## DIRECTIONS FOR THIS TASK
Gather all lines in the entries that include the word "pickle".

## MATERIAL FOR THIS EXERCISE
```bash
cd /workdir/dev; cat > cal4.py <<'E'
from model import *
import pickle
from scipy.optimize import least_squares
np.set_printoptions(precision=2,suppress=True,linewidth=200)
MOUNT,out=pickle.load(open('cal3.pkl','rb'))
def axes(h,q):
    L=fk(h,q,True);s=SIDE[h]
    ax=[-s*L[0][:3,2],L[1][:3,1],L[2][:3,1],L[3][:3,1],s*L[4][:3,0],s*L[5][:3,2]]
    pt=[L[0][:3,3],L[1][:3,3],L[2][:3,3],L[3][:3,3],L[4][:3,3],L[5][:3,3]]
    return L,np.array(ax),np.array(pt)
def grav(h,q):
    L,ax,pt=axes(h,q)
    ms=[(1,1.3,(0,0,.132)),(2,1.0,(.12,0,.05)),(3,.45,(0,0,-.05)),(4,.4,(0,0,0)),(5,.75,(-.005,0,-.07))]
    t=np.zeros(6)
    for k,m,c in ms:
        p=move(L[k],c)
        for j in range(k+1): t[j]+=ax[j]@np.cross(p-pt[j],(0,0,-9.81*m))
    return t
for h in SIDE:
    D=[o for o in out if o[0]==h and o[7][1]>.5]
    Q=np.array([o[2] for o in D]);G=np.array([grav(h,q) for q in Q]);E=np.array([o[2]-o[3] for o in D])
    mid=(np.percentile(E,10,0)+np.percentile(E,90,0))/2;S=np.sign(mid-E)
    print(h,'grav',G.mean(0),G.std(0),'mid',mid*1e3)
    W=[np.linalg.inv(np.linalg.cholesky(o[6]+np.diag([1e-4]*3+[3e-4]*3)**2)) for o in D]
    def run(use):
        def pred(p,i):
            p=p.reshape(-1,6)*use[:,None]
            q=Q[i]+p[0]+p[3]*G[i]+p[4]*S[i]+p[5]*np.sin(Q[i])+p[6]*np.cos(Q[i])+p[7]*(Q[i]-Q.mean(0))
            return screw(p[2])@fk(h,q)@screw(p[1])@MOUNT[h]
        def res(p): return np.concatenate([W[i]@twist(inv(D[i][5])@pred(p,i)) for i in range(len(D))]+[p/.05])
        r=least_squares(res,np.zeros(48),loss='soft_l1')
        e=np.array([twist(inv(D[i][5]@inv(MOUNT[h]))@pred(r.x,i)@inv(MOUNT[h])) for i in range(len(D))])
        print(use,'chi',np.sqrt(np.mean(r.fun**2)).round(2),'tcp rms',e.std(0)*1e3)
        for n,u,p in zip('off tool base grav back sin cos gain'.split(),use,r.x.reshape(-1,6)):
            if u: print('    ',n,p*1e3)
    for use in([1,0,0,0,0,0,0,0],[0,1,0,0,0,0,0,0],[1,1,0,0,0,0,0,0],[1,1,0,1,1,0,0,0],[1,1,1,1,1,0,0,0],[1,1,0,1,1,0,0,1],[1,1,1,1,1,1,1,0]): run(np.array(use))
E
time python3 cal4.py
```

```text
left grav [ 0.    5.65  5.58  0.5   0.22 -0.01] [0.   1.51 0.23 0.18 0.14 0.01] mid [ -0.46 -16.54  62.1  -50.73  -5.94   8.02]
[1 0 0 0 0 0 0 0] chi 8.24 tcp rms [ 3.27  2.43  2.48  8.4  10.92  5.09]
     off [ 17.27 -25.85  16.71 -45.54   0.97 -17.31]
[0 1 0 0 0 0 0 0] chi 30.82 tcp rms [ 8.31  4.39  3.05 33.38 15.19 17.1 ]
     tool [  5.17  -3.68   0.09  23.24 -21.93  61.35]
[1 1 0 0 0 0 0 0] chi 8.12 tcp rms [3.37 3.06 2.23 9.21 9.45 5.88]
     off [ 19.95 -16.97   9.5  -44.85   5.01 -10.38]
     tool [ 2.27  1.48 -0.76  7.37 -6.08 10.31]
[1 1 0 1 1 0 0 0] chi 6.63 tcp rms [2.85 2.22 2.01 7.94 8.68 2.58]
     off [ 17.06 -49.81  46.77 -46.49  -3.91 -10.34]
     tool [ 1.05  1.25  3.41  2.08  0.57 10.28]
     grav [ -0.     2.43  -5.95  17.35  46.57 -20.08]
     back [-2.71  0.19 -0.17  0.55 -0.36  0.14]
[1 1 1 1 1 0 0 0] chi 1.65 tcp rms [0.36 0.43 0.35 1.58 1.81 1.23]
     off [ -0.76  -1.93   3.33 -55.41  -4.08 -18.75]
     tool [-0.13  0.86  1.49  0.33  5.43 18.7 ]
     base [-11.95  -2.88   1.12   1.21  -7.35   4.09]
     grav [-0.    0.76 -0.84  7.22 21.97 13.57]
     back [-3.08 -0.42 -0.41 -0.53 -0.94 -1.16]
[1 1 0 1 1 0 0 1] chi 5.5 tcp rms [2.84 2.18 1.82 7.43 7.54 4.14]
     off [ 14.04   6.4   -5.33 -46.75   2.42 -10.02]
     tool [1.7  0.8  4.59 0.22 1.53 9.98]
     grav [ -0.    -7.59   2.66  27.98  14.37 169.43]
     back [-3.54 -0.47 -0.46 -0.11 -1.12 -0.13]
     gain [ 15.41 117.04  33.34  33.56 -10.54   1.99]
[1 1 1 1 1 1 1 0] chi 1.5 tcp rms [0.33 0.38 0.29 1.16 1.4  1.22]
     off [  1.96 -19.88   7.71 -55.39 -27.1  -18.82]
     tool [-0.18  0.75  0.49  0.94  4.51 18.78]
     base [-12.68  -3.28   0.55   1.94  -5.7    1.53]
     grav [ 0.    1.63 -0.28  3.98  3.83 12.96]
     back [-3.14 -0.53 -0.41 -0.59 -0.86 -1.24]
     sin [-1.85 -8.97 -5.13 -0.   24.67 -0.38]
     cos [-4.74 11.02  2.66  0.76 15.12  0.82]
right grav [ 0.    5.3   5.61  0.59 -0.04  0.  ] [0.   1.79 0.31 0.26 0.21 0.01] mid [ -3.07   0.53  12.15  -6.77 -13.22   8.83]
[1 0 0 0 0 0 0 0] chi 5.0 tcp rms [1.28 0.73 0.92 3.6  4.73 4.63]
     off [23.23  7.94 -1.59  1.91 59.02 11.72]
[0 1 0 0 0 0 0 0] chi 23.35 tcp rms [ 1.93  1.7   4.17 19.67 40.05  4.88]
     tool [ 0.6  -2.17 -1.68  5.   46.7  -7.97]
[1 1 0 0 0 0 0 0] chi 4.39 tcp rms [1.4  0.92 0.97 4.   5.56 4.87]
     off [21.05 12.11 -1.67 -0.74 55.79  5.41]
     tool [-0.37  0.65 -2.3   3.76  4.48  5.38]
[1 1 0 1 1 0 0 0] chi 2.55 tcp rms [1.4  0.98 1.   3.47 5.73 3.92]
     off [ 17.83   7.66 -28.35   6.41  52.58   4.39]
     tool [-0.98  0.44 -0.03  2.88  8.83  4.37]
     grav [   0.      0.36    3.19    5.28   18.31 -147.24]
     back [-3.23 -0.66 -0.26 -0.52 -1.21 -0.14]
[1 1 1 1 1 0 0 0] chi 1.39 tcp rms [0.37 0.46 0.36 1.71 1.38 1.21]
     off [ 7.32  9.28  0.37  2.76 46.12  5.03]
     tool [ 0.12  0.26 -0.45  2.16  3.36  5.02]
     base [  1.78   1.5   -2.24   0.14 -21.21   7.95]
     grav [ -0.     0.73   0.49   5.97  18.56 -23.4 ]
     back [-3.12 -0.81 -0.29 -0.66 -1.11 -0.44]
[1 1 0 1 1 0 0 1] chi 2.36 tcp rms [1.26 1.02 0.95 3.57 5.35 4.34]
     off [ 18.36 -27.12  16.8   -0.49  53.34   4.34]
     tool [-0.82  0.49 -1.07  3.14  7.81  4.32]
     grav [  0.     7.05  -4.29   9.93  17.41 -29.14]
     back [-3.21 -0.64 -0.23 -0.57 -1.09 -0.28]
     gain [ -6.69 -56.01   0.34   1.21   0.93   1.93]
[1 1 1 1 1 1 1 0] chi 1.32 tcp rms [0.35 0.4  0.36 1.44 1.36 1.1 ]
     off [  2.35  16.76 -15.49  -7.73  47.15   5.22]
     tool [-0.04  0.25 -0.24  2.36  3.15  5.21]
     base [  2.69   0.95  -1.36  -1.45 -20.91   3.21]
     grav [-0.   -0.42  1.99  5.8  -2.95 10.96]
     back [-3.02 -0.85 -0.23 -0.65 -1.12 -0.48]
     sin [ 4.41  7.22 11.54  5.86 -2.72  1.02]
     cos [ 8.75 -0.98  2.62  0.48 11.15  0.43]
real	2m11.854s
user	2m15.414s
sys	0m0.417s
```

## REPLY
import pickle
MOUNT,out=pickle.load(open('cal3.pkl','rb'))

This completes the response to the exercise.